Nel 1992, Frances Verter ha tutto ciò che una persona può desiderare: una carriera avviata nella NASA e una figlia amata e desiderata. La piccola Shai è vivace e tosta, proprio come sua madre e come il padre di sua madre, di cui ha preso il nome. Quell’energia la porterà a fare grandi cose, sua madre ne è certa.
Quando Shai ha 8 mesi, comincia a stare poco bene: è sempre stanca e fa fatica a respira; qualche volta, non riesce nemmeno ad andare al bagno. Frances la porta dal medico, ma non sa dire cosa sia. La porta allora da un altro e da un altro ancora finché, quando Shai ha ormai 11 mesi, non arriva la risposta: rabdomiosarcoma, un tipo di tumore maligno che colpisce i tessuti molli.
Pare che Shai sia nata con questa bomba ad orologeria nelle pelvi, pronta a scoppiare. Nel corso degli undici mesi della sua breve vita, il tumore si è allargato fino ai polmoni e la sua corsa non sembra volersi fermare. La bambina e sua madre iniziano una corsa contro il tempo.
I medici rimuovono il tumore e gli organi irrecuperabili, dopodiché stroncano le cellule tumorali rimaste con chemioterapia e radioterapia. Un inferno fatto di stanze d’ospedale e di radiazioni, dal quale però Shai esce vittoriosa, mano nella mano con sua madre. Ciliegina sulla torta, Frances trova l’amore e si sposa con un genitore single come lei.
Sarebbe bello finire questa storia qui. Shai oggi sarebbe una splendida trentenne e quell’anno e mezzo di trattamenti sarebbero solo un brutto ricordo. Se così fosse, oggi non staremmo parlando di Frances Verter, probabilmente.
Nel 1996, sei giorni dopo il matrimonio, arriva la notizia: Shai soffre di una leucemia “secondaria”, ovvero causata dai trattamenti subiti per combattere il rabdomiosarcoma.
L’unica salvezza di Shai è un trapianto di cellule staminali, ma non ci sono donatori compatibili. Frances continua a cercare e cercare, finché Shai non si spegne circondata dall’amore della propria famiglia. A dicembre avrebbe compiuto 5 anni, ma lei se ne va all’inizio di settembre.
Nonostante il dolore, Frances va avanti e rimane di nuovo incinta. Il ricordo della sua bambina è sempre con lei, però, così come la paura di dover rivivere quell’inferno. Dio, se solo avessero trovato un donatore compatibile…
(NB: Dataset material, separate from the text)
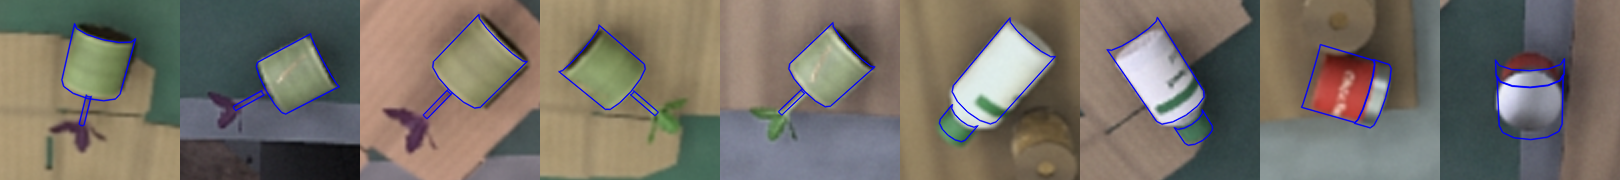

Frances è una scienziata e trasforma la paura in fatti: ci sarà un modo per prevenire un’eventualità del genere, no? In effetti, negli ultimi anni sta prendendo piede una terapia nuova, che prevede l’utilizzo del sangue prelevato dal cordone ombelicale. Pare che sia ricchissimo di cellule staminali, tanto che alcune aziende aiutano i genitori a prelevare e conservare quello dei loro figli.
Fantastico, ma come distinguere le aziende serie dalle altre? Frances ricomincia a cercare e accumula volantini, informazioni, dati di tutti i tipi. Alla fine fa la sua scelta e, alla sua nascita, conserva le staminali della seconda figlia nella banca migliore tra quelle trovate. Cosa fare adesso di tutte queste informazioni?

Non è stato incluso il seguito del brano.